Congrads on getting your life back Gravity...reading your post also inspired me to look into working at a womens shelter, I want to give back and do something just didnt know what til I read your post THANK YOU :)
Dec 12 - 1PM (Reply to #8)
Gravity
Gravity's picture

purplekaty

Wonderful! I find that it is a wonderful inspiration to these extremely strong woman and let them know that it DOES GET BETTER. And who better to give advice than someone who has been through what they have? I also find that being around them is an inspiration for ME to stay away from the psycho forever. I'm lucky that I didnt end up having to live in a shelter to be away from him.
Dec 11 - 11PM
Journey
Journey's picture

This is great Gravity! So

This is great Gravity! So happy for you :)

Journey on...

Dec 11 - 10PM
ReclaimingPower
ReclaimingPower's picture

Sooooo happy for you!!

And I soooo believe everything happens for a reason, and one of those is that we are meant to help others. There is nothing so meaningful to another person in need than for them to know you have experienced something as dreadful as they have and come out the other side. I've seen it time and again with bad circumstances that have happened to me in my past and am always shocked when someone approaches me and asks me for advice because they think I am always happy and have the perfect life. When I share "my story" they are dumbfounded and feel motivated in their own life. Just today I received a call from a woman who has been in the process of being "love bombed" for the last four months and wanted to talk to me because she has been having these strange gut feelings about some comments the man started to make. Oh my goodness.... did the red flags wave big time as she started to share. Goodness will come out of this in so many ways....but we have to do the work on ourselves first to heal and keep moving forward. Much love and congratulations Gravity! You go girl!!!! xoxoxo
Dec 12 - 7PM (Reply to #5)
Gravity
Gravity's picture

ReclaimingPower

Wow! Interesting you should say that because one of my closest friends has been love bombed like crazy! She hasn't been in a relationship for a long time and felt estatic that this man was professing her love to her so quickly claiming he had never felt that way about anybody before. I have already seen the signs and I'm very afraid for her! Thanks for all the support! xoxoxo
Dec 11 - 10PM
uk lady
uk lady's picture

Hi Gravity

I am asolutely over the moon for you. It is truly wonderful when you reach the stage of acceptance and you can finally get yourself back again after the P/N association. I'm walking alongside you on my path too. The freedom and joy is boundless. And with your newfound awareness and knowledge it is only natural to pass it forward to others in their hour of need too.
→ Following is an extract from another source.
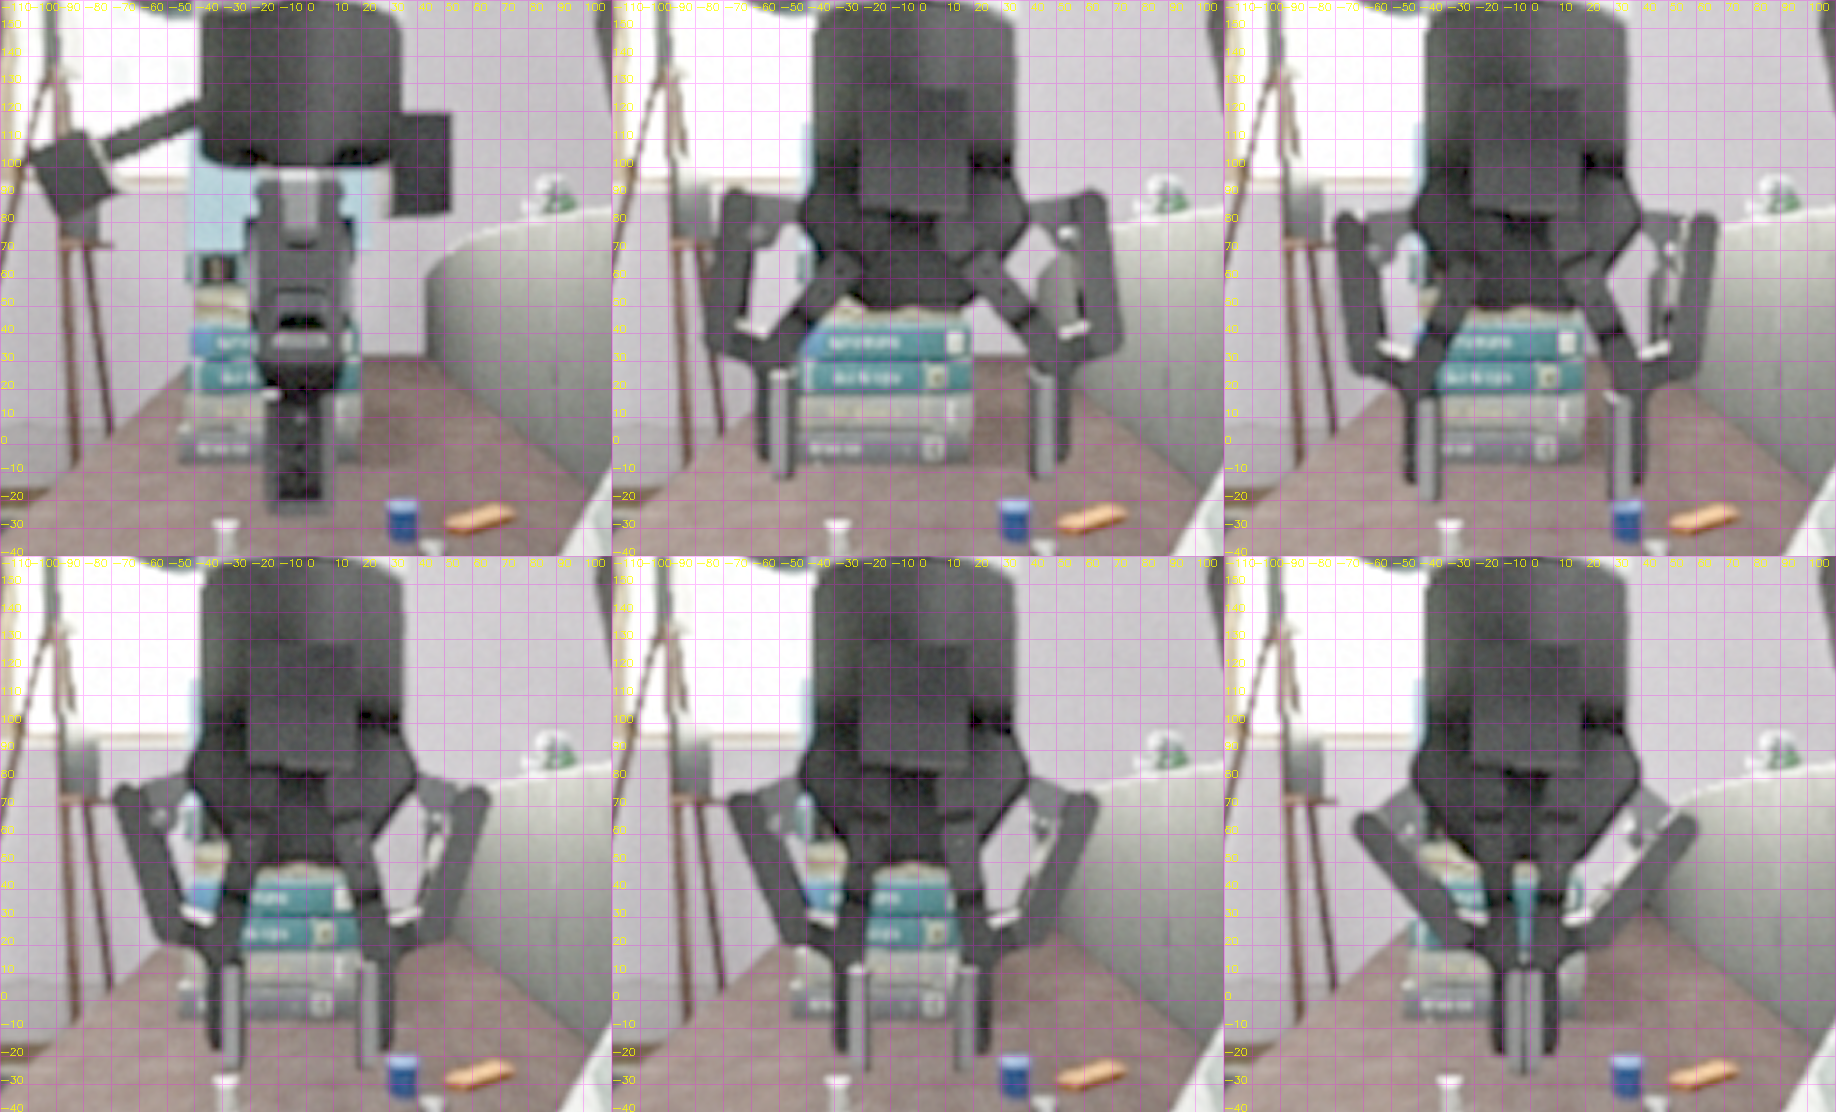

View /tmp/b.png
Sharing is caring. Well done Gravity - onwards and upwards and onto better things. Dee x
Dec 11 - 10PM (Reply to #2)
Gravity
Gravity's picture

uk lady

Thanks so much for the support! SO glad to hear you are doing well as well!! Without all of you I wouldn't be where I am today..I know how important it is to support others going through the same thing! xoxoxoxo
Dec 11 - 10PM (Reply to #3)
walking_on_sunshine
walking_on_sunshine's picture

You are taking all the right

You are taking all the right steps, I'm so happy for you that things are getting better. You have great awareness and I can see that you are a fighter. I have faith you will be ok. :) Be well.